Zamieszanie na granicy z Serbią. Blokada samochodów i dementi Chorwatów

Aktualizacja:

Szef MSW Chorwacji zdementował w czwartek, jakoby jego kraj zamknął granicę dla Serbów; zakaz wjazdu obejmuje za to wszystkie pojazdy na serbskiej rejestracji. Jest to odpowiedź Zagrzebia na wydany przez Belgrad zakaz wjazdu ciężarówek i towarów z Chorwacji.

Minister spraw wewnętrznych Ranko Ostojić powiedział, że kroki odwetowe podjęte przez Chorwację obejmują zakaz wjazdu pojazdów na serbskiej rejestracji, nie zaś obywateli Serbii, jak podawano wcześniej.

- Jeśli chodzi o ludzi, to mogą oni wchodzić na terytorium Chorwacji. Nasza granica jest otwarta dla wszystkich pojazdów poza serbskimi.

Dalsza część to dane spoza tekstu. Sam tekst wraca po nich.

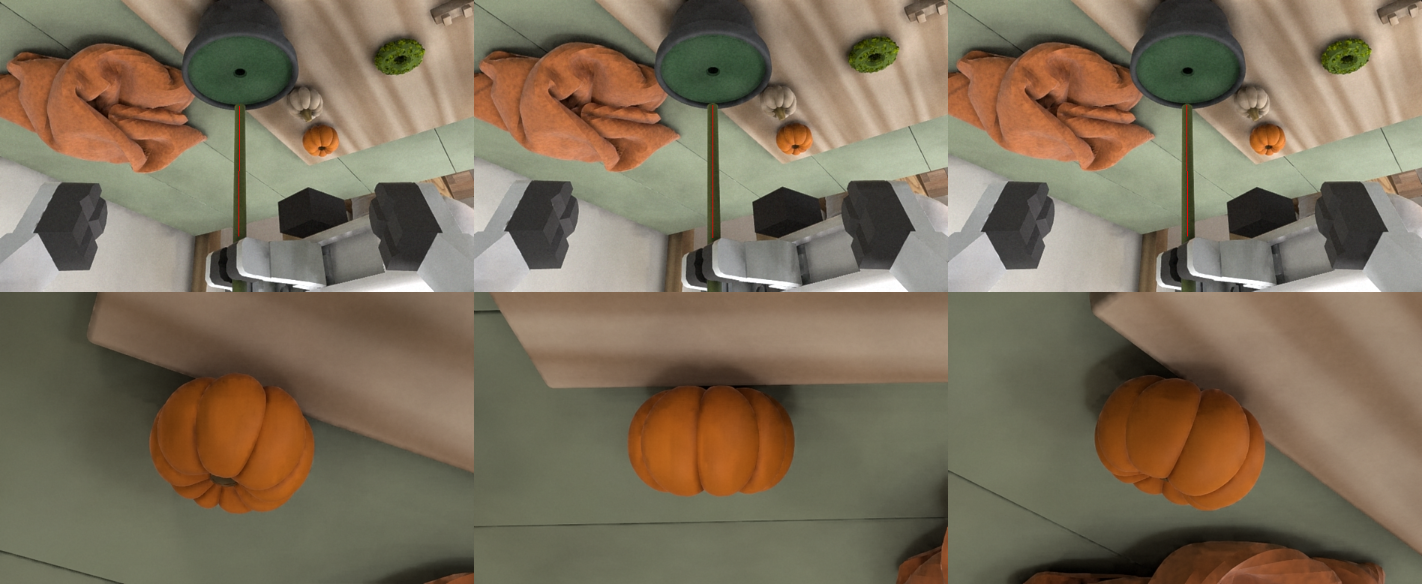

Autobusy na serbskiej rejestracji nie wjadą do Chorwacji - powiedział Ostojić.

Wcześniej przedstawiciel chorwackiej straży granicznej poinformował, że Serbowie mają zakaz wjazdu na terytorium Chorwacji.

- Osoby legitymujące się serbskimi paszportami i samochody zarejestrowane na terytorium tego państwa nie mogą do odwołania przekraczać naszej granicy - powiedział agencji Reutera funkcjonariusz straży granicznej na przejściu Bajakovo-Batrovci.

To odpowiedź na decyzję Serbii sprzed kilkunastu godzin.

Blokada

Serbia wydała zakaz wjazdu ciężarówkom i towarom z Chorwacji w odpowiedzi na podobne restrykcje wprowadzone wcześniej przez Chorwację - poinformował w środę wieczorem serbski minister spraw wewnętrznych Nebojsa Stefanović.

- Od tej chwili serbska policja nie przepuści przez żadne przejście graniczne jakichkolwiek pojazdów ciężarowych zarejestrowanych w Chorwacji, lub jakichkolwiek ciężarówek przewożących towary wytworzone w Chorwacji - powiedział Stefanović dziennikarzom.

Stefanović, który wypowiadał się na przejściu granicznym Bajakovo-Batrovci, oświadczył, że Serbia "padła ofiarą agresji ekonomicznej i musi bronić swoich interesów".

Minister potępił "nieodpowiedzialne działania" władz chorwackich, ale dodał, że rząd Serbii gotów jest "niezwłocznie odwołać swoją decyzję", jeśli przejście Bajakovo-Batrovci zostanie ponownie udostępnione dla ruchu pojazdów ciężarowych.

Gigantyczne korki na granicy

Chorwacja zablokowała w poniedziałek dla ciężarówek główne przejście graniczne z Serbią Bajakovo-Batrovci w reakcji na masowy napływ migrantów z Serbii. Zezwolono jedynie na przejazd ciężarówek do Serbii. We wtorek Chorwacja pozwoliła na przejazd ciężarówek przewożących łatwo psujące się towary. Mimo to jednak po obu stronach granicy utworzyły się gigantyczne korki złożone z ciężarówek oczekujących na przejazd.

Szef MSW Chorwacji Ranko Ostojić powiedział w środę, że zakaz wjazdu dla ciężarówek z Serbii na przejście Bajakovo-Batrovci, będzie obowiązywał do czasu aż Belgrad zacznie ponownie kierować napływających przez Serbię migrantów na Węgry.

Szlak bałkański

Szlakiem bałkańskim, przez Macedonię, przedostało się od początku br. 160 tys. migrantów. Dalej zmierzali oni do Serbii, na Węgry i stamtąd do Europy Zachodniej. Do Macedonii migranci napływali z Grecji i w mniejszym stopniu - z Bułgarii. Od czasu, gdy Węgry wzniosły na swej granicy z Serbią 175-kilometrowe ogrodzenie, szlak migracji wiedzie przez Chorwację.

Gdyby migranci wybrali trasę przez Bośnię i Hercegowinę, to również prowadziłaby ona dalej do Chorwacji. Bośnia jest bowiem otoczona z trzech stron przez terytorium Chorwacji, na wschodzie graniczy z Serbią, a na południowym wschodzie - z Czarnogórą.